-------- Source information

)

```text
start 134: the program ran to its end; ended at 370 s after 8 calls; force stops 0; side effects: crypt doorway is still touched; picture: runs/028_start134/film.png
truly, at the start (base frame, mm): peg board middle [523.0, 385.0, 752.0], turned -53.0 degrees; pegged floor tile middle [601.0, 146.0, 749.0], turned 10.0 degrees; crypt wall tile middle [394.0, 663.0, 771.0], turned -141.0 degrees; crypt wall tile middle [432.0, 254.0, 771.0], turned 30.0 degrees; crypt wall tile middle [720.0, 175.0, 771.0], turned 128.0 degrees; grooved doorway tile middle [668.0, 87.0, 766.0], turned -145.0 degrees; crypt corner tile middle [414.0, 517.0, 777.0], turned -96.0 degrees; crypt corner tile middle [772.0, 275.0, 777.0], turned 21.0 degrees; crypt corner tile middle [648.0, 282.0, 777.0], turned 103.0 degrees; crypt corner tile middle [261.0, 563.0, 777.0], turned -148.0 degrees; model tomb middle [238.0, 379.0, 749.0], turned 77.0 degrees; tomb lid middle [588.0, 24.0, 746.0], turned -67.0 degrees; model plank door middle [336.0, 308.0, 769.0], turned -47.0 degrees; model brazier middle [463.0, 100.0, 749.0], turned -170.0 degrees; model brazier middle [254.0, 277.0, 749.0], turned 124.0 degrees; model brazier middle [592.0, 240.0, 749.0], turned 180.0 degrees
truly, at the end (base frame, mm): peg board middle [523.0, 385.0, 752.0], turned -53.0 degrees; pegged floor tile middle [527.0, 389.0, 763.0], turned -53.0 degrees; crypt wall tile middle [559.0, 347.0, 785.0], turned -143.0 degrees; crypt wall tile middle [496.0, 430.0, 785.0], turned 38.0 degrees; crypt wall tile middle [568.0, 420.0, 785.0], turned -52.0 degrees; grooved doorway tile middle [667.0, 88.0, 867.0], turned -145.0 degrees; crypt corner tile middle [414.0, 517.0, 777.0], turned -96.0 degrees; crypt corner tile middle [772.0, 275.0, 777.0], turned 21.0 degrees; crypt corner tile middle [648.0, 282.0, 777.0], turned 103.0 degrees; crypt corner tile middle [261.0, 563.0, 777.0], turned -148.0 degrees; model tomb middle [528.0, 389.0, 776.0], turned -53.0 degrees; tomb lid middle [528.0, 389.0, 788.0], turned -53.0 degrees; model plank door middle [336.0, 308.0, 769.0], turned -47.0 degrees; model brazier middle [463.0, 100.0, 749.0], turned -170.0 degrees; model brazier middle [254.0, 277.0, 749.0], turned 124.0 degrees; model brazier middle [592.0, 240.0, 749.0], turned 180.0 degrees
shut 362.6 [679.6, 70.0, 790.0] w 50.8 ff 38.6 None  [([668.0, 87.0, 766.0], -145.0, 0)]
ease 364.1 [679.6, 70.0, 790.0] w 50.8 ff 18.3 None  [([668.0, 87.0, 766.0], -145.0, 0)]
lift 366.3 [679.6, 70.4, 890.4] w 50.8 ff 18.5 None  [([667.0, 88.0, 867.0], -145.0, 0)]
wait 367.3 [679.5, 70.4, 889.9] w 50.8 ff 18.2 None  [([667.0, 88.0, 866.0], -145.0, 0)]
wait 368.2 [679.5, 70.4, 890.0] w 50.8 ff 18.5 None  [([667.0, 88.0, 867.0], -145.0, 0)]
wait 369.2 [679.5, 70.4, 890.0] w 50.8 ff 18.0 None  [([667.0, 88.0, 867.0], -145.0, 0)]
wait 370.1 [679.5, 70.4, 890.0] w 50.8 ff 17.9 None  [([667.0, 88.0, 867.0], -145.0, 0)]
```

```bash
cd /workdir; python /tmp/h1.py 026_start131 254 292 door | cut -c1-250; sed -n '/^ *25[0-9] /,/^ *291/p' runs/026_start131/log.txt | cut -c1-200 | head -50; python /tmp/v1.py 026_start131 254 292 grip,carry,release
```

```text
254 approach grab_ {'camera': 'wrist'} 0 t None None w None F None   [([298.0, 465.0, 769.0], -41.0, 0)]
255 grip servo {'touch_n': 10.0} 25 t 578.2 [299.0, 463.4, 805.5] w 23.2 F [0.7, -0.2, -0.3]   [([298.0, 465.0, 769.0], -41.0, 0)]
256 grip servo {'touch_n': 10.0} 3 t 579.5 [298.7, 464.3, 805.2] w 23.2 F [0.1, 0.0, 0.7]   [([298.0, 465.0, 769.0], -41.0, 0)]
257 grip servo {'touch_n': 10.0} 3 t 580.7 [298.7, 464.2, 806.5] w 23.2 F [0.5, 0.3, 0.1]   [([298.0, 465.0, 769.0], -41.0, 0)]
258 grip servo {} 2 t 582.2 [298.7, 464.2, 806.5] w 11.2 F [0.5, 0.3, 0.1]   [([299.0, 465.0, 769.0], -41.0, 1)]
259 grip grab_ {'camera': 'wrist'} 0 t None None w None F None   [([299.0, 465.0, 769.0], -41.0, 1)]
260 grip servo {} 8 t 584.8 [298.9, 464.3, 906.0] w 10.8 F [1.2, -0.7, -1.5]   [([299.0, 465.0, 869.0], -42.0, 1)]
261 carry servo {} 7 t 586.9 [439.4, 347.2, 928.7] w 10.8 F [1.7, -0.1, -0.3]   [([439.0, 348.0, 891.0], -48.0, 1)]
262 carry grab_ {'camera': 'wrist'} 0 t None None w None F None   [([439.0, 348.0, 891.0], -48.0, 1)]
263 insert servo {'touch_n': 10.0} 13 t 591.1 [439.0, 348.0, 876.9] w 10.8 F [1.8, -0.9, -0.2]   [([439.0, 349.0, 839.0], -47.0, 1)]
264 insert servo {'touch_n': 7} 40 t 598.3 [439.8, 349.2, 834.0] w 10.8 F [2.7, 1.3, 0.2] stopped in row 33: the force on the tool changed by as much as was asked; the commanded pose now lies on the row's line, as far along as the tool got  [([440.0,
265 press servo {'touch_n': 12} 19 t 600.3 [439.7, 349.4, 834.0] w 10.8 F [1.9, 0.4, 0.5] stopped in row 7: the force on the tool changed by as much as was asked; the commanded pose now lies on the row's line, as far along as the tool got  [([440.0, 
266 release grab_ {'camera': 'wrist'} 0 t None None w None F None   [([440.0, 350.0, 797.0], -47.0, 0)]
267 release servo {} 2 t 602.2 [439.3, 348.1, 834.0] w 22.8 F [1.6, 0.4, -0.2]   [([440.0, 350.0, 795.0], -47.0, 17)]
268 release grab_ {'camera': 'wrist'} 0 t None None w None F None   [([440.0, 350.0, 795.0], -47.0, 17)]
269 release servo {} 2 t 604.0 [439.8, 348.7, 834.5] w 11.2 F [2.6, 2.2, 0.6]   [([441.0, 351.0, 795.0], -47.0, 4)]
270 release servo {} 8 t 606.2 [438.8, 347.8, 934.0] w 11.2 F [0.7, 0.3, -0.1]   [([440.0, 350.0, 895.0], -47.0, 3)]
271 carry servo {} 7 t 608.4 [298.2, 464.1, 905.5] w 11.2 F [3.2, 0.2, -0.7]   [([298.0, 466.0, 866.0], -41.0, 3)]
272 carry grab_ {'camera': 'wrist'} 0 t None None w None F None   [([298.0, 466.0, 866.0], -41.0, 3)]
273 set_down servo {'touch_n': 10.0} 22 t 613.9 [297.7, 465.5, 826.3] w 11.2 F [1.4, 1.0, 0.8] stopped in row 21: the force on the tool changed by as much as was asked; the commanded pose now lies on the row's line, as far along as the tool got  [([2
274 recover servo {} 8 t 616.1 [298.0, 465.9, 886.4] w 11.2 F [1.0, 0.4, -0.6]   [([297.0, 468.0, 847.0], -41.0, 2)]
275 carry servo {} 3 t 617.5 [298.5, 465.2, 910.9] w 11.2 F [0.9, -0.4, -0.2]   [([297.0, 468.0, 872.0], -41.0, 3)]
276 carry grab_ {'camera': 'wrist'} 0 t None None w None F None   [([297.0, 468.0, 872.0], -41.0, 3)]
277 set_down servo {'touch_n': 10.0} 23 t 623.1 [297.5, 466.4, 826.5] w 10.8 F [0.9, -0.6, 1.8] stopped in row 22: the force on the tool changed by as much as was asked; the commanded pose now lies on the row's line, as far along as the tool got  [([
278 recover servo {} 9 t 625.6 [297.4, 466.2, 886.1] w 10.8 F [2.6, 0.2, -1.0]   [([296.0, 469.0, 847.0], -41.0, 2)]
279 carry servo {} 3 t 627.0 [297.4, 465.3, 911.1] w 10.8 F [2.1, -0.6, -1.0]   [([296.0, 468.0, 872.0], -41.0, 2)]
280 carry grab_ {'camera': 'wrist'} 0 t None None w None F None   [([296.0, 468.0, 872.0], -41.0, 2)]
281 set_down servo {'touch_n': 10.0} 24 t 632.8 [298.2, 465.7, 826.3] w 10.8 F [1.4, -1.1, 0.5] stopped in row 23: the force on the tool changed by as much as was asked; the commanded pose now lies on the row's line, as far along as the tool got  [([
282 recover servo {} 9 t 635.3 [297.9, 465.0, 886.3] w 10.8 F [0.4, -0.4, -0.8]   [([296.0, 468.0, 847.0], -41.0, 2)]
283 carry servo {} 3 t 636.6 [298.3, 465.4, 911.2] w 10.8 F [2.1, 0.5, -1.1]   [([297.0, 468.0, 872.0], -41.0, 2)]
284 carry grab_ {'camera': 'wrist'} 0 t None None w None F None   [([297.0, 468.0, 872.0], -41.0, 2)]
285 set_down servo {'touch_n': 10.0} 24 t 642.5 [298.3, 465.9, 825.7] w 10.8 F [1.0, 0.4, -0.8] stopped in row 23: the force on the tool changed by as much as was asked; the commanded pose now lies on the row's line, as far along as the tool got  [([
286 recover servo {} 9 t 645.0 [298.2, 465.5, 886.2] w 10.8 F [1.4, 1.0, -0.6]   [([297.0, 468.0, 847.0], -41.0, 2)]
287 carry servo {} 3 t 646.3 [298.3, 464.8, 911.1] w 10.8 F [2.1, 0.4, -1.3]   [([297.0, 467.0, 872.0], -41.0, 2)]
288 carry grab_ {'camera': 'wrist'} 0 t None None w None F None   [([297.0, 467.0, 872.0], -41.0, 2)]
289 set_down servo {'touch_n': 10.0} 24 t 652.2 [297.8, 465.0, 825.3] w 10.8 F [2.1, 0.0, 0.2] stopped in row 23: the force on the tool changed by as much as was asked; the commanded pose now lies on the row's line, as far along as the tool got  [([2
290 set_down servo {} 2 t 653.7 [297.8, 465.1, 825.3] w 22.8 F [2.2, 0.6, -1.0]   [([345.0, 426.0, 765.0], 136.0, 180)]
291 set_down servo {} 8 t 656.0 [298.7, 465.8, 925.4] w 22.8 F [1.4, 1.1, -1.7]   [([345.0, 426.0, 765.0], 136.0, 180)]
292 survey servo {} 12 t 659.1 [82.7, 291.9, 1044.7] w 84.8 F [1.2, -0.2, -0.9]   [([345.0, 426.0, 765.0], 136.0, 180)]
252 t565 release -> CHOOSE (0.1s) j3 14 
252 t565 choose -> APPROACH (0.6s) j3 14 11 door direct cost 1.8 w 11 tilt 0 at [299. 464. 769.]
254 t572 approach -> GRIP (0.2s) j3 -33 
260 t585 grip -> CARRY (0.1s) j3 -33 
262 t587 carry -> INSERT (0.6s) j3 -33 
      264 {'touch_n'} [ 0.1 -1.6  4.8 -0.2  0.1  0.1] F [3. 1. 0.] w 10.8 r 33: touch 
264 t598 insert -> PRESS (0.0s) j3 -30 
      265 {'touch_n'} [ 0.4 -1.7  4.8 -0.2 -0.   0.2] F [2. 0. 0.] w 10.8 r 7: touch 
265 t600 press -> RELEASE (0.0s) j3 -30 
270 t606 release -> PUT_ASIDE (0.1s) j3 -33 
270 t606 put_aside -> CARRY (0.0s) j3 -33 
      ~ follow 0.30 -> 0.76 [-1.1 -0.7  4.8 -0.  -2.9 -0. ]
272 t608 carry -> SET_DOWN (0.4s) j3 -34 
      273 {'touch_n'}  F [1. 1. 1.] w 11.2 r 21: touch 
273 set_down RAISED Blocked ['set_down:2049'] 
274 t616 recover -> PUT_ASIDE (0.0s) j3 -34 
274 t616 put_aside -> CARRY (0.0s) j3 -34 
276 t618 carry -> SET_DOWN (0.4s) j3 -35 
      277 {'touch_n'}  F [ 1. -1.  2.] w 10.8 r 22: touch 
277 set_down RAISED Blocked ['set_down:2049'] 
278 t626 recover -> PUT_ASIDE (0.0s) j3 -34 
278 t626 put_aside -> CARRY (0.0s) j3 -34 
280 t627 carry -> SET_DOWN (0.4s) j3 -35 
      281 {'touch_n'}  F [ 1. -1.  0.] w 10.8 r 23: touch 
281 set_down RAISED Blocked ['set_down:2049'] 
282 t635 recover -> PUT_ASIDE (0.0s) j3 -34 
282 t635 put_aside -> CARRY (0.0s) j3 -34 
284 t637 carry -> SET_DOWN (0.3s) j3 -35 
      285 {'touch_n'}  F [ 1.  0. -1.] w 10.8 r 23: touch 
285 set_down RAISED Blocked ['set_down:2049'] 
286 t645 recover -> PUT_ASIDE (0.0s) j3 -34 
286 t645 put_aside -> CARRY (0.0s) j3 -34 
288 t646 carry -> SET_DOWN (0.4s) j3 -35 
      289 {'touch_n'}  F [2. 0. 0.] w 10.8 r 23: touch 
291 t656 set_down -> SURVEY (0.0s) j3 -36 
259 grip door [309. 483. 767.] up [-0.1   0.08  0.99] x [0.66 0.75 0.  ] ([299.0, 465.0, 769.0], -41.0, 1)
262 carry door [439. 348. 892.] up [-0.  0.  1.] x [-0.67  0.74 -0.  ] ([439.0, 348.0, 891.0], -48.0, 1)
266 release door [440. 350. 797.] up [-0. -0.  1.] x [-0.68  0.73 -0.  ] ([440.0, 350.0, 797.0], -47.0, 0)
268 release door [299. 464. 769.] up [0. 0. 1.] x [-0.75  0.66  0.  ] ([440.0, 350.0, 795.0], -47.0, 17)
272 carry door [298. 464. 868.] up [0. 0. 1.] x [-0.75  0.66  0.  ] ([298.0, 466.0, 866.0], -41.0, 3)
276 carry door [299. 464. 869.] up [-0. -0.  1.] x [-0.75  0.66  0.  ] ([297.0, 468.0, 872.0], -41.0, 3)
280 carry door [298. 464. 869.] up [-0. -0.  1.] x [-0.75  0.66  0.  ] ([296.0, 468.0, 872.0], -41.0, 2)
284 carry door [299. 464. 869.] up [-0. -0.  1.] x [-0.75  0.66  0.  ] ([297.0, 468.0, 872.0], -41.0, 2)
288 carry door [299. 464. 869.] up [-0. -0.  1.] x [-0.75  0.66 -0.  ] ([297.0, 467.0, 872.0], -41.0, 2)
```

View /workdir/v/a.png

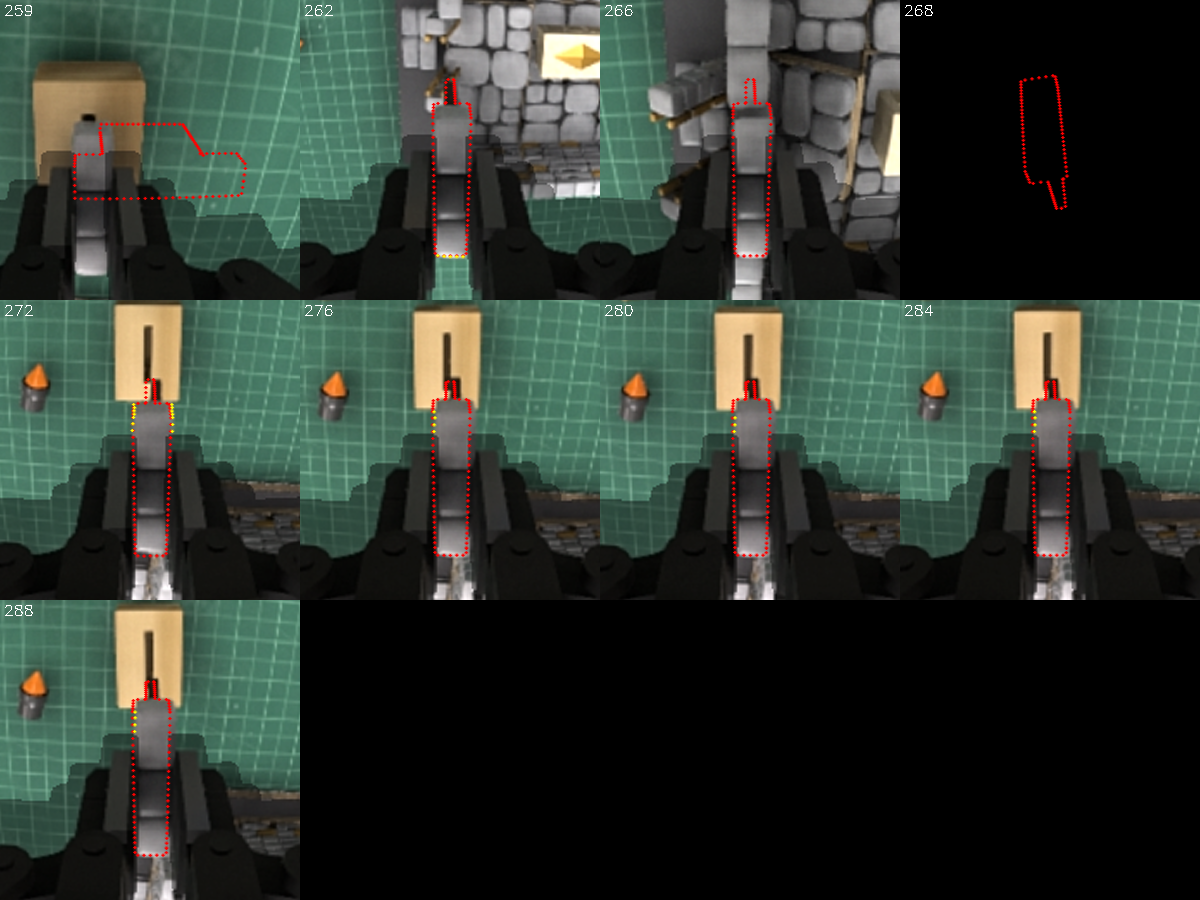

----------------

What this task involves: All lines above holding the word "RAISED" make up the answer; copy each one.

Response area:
273 set_down RAISED Blocked ['set_down:2049'] 
277 set_down RAISED Blocked ['set_down:2049'] 
281 set_down RAISED Blocked ['set_down:2049'] 
285 set_down RAISED Blocked ['set_down:2049'] 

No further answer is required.